La performance, che pure si svolge nel tempo, non pare seguire una logica lineare ma onirica e il pubblico si sofferma sui continui rimandi reciproci, ricordi, intuizioni, sbalzi in avanti e indietro che collegano segretamente le opere artistiche tra loro. La sensibilità dell’ascoltatore spazia così liberamente nello spazio-tempo cogliendo le baudelairiane corrispondenze tra il mondo equoreo di Ravel, il lamento bagnato di lacrime di Automne à Varsovie di Ligeti e il pianto sommesso della Partita in la minore di Johann Jacob Froberger. Cordes à vide di Ligeti e il bis con l’Ondine raveliano confermano e siglano questo tema dell’acqua come specchio della memoria e del suono quale veicolo del rimosso.

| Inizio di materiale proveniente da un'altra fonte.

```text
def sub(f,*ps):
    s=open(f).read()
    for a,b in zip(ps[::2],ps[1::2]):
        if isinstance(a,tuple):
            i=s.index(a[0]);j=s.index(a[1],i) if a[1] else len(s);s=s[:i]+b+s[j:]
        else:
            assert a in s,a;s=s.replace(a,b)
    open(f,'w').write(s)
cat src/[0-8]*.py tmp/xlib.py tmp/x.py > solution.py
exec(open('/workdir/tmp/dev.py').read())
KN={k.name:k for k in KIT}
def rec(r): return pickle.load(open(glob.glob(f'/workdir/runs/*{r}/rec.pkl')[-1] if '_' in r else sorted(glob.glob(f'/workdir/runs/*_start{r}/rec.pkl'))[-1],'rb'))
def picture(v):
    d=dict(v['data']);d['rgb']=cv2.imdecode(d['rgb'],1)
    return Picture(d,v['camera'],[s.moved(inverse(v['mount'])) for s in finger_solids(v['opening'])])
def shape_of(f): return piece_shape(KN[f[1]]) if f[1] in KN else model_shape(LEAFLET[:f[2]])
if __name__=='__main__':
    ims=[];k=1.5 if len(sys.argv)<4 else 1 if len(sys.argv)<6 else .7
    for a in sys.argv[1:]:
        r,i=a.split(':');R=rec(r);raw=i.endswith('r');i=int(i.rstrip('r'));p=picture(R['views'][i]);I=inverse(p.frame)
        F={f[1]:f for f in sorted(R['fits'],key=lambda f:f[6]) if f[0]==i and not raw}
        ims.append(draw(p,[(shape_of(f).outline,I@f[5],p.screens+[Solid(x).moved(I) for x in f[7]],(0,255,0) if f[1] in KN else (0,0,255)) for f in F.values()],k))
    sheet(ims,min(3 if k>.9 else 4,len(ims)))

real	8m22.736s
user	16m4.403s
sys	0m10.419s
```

Ma un filo segreto lega anche le ombre funebri e le ossessioni demoniache delle Variazioni su un tema di Chopin op. 22 di Rachmaninov, poste in apertura del recital, con la Sesta Sonata di Prokof’ev, cui è stata affidata la chiusura: due assi portanti del programma, a propria volta frutto di una personale reinterpretazione di generi e forme che hanno segnato la storia della musica.
Gli universiche via via con naturalezza emergono come se parlassero dagli abissi dell’inconscio prendono volto e agiscono potentemente sull’ascoltatore grazie alla straordinaria tavolozza timbrica sfoderata dalla Nguci.
E qui risiede il terzo punto di interesse della sua proposta interpretativa. A impressionare non è solo l’eleganza e la libertà del fraseggio, ma anche l’amplissima varietà dei colori, che spaziano dal pianissimo più vellutato e aereo, alle masse scolpite della Sesta di Prokof'ev per giungere fino ai timbri vitrei di l’Escalier du Diable di Ligeti.
Dove però davvero la Nguci innova è sulla densità materica del suono, ottenuta attraverso l’uso sapiente dei pedali. Lo stesso timbro può sfogliarsi in strati, vaporizzarsi o solidificarsi grazie a questa capacità di sovrapporre le armonie e di fare entrare in cortocircuito memorie esecutive ormai consolidate. È come se il ricordo dell’armonia precedente rimanesse quale resto nella successiva, in un continuo processo di trasformazione che la giovane interprete sembra essa stessa scoprire insieme al suo pubblico.
A occhi chiusi, come se fosse in uno stato di trance, la Nguci ascolta la magia creatrice del suono e le dona forma sul momento con la propria immaginazione, capace di rendere corporeo e sensibile anche il pensiero più sottile.
Caldo successo e due fuori programma tra cui la cadenza del Concerto per la mano sinistra di Ravel.